The Ling Long Pagoda or Linglong Tower (Multifunctional Studio Tower) (玲珑塔) houses a part of the International Broadcast Center (IBC). It is located near the Olympic Cauldron, on the northwest side of Beijing National Stadium. "Ling Long" (玲珑) means delicate, and is referred to as the Delicate Tower in Chinese.

==Description==
The permanent structure is a three-sided tower. The tower contains 6 occupiable pods with open space in between. One of the pods displays the Olympic rings. It is 128m tall, with 7 occupiable floors, each an equilateral triangle. The floors are subdivided into two levels. The glass-walled pods are held up by three supporting ribs at the three corners.

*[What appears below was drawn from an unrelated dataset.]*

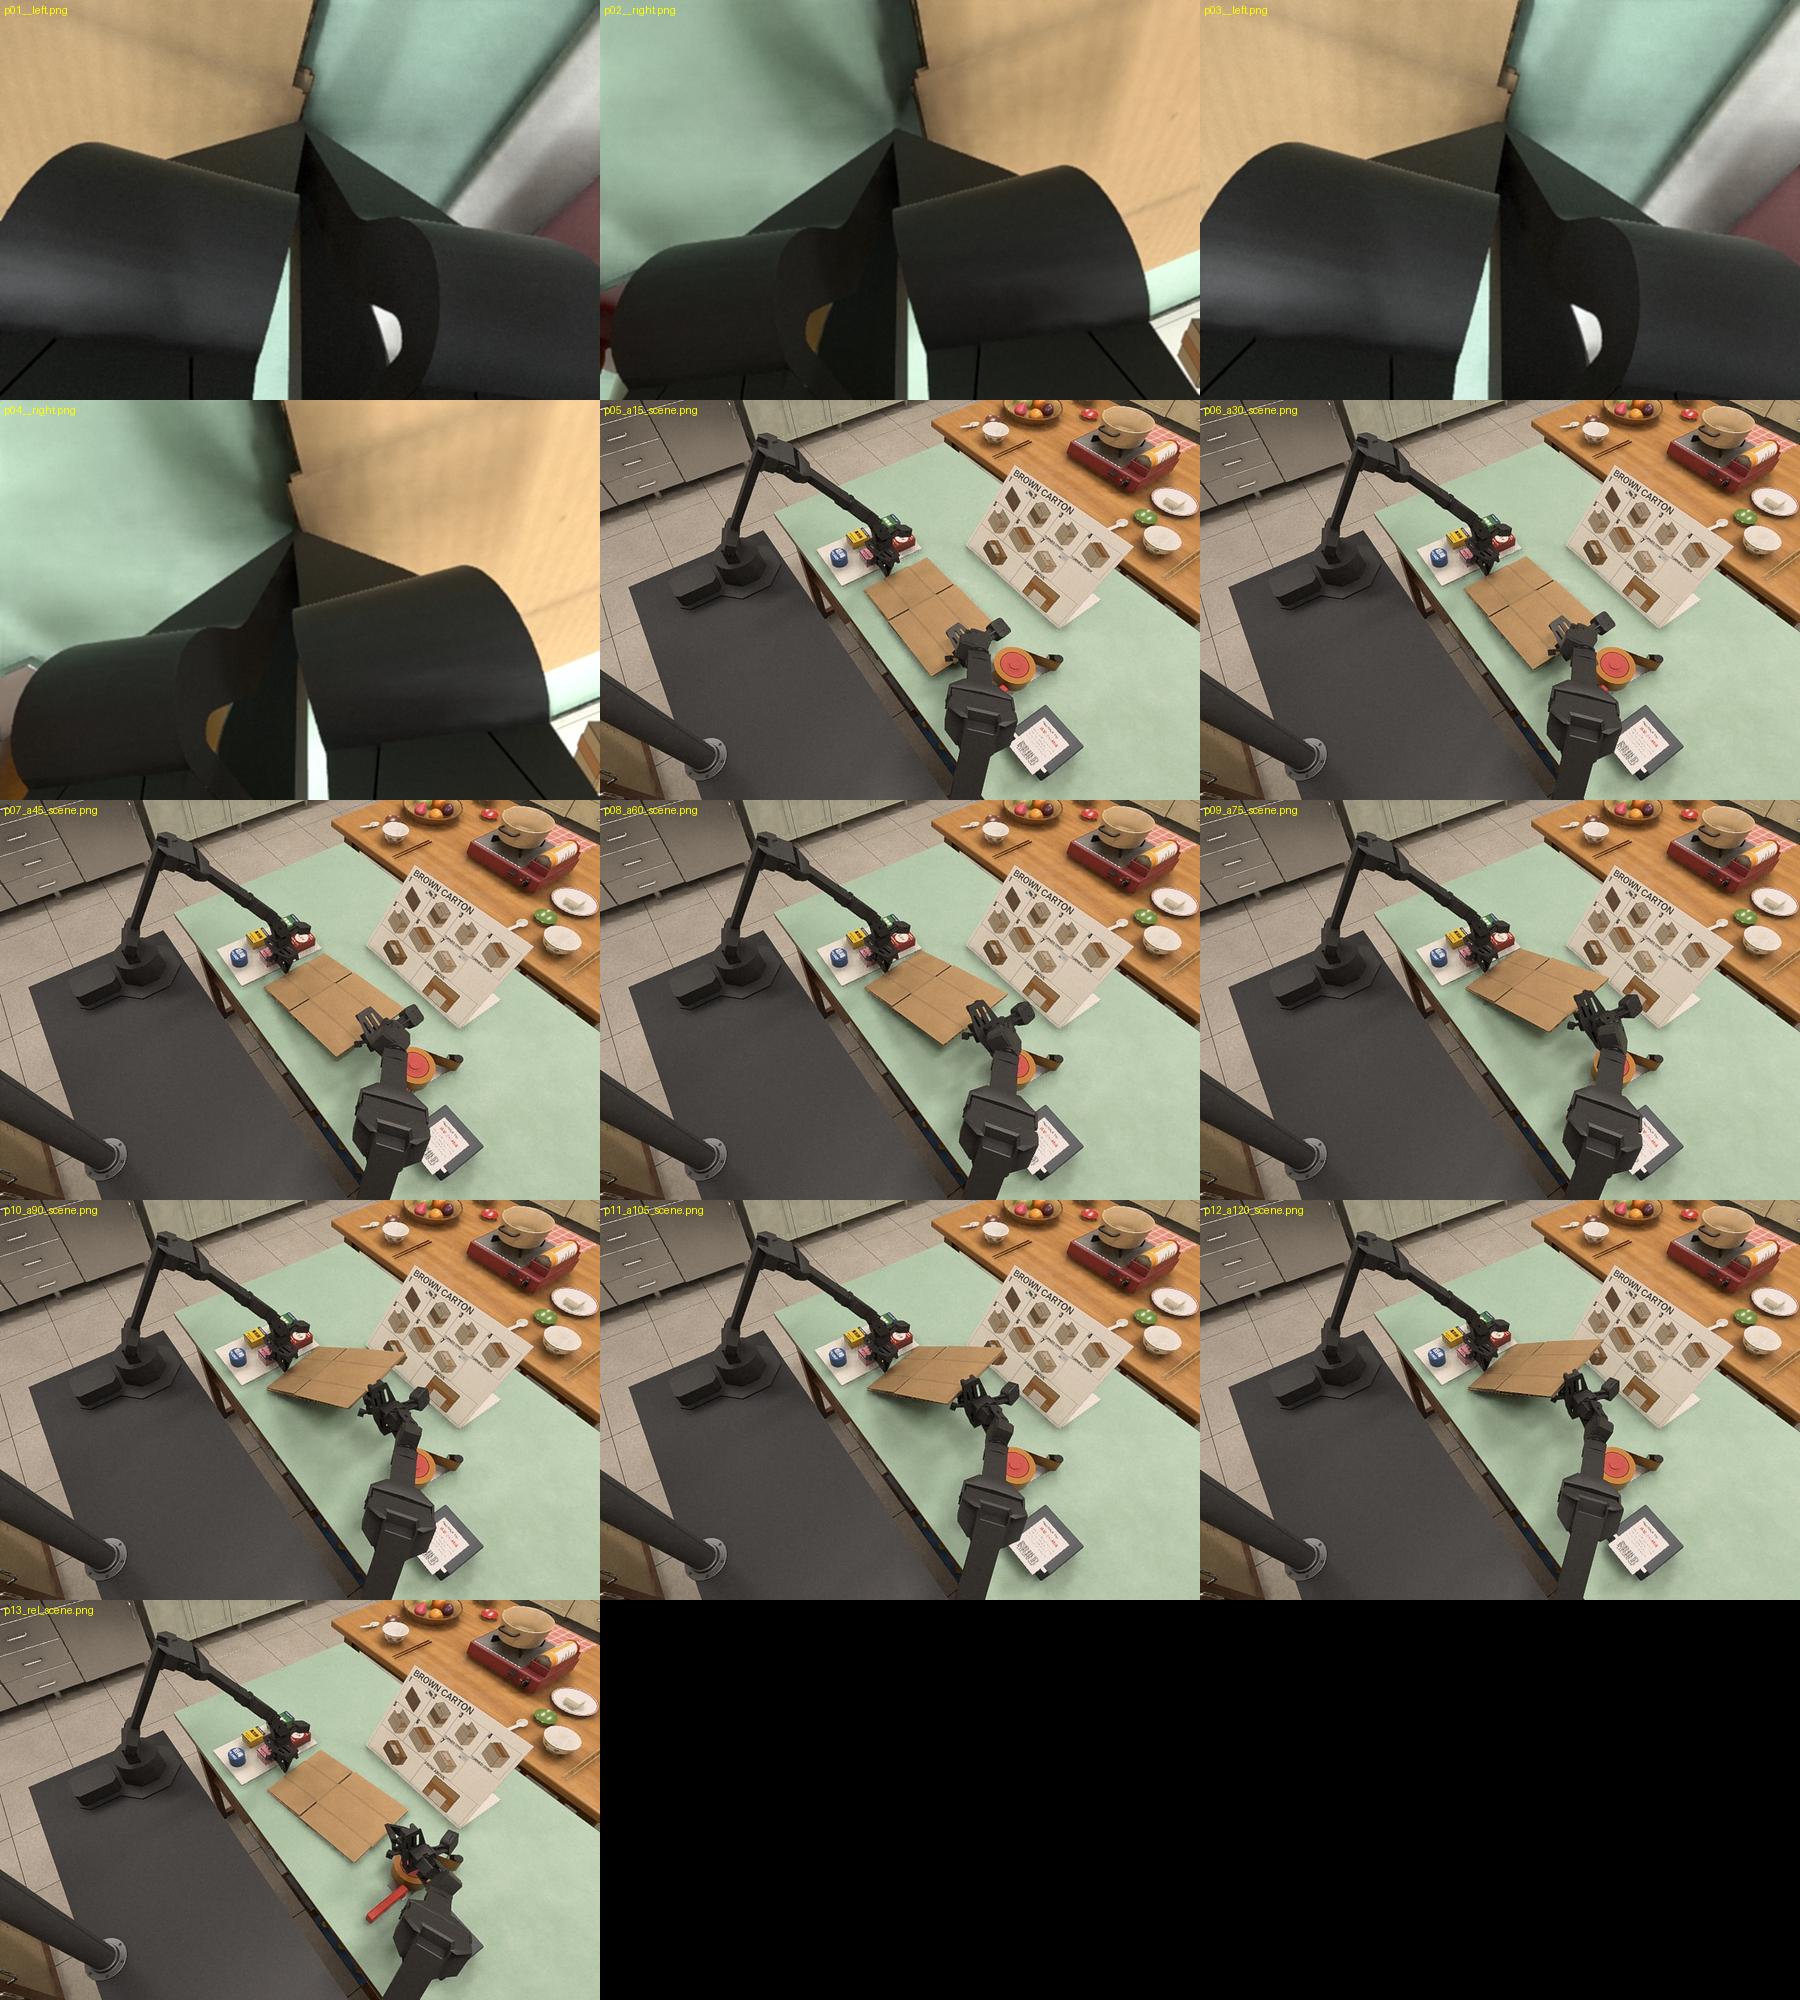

During the 2008 Summer Olympics, the building was operated by Beijing Olympic Broadcasting. Some international broadcast studios were located in the pods of the tower, offering skyline views as backdrops of Olympic broadcasts. Each floor was occupied by a television network. CCTV, BBC, CBC Television for both French and English networks, France Télévisions - France 2 & France 3, and Mexican Olympic consortium, composed by Televisa and TV Azteca, shared use of the tower's studio facilities. CBC occupied the fourth pod from the bottom. BBC occupied the second pod from the bottom. France Television was on the third floor. NBC's Today Show tapes were made from the ground floor.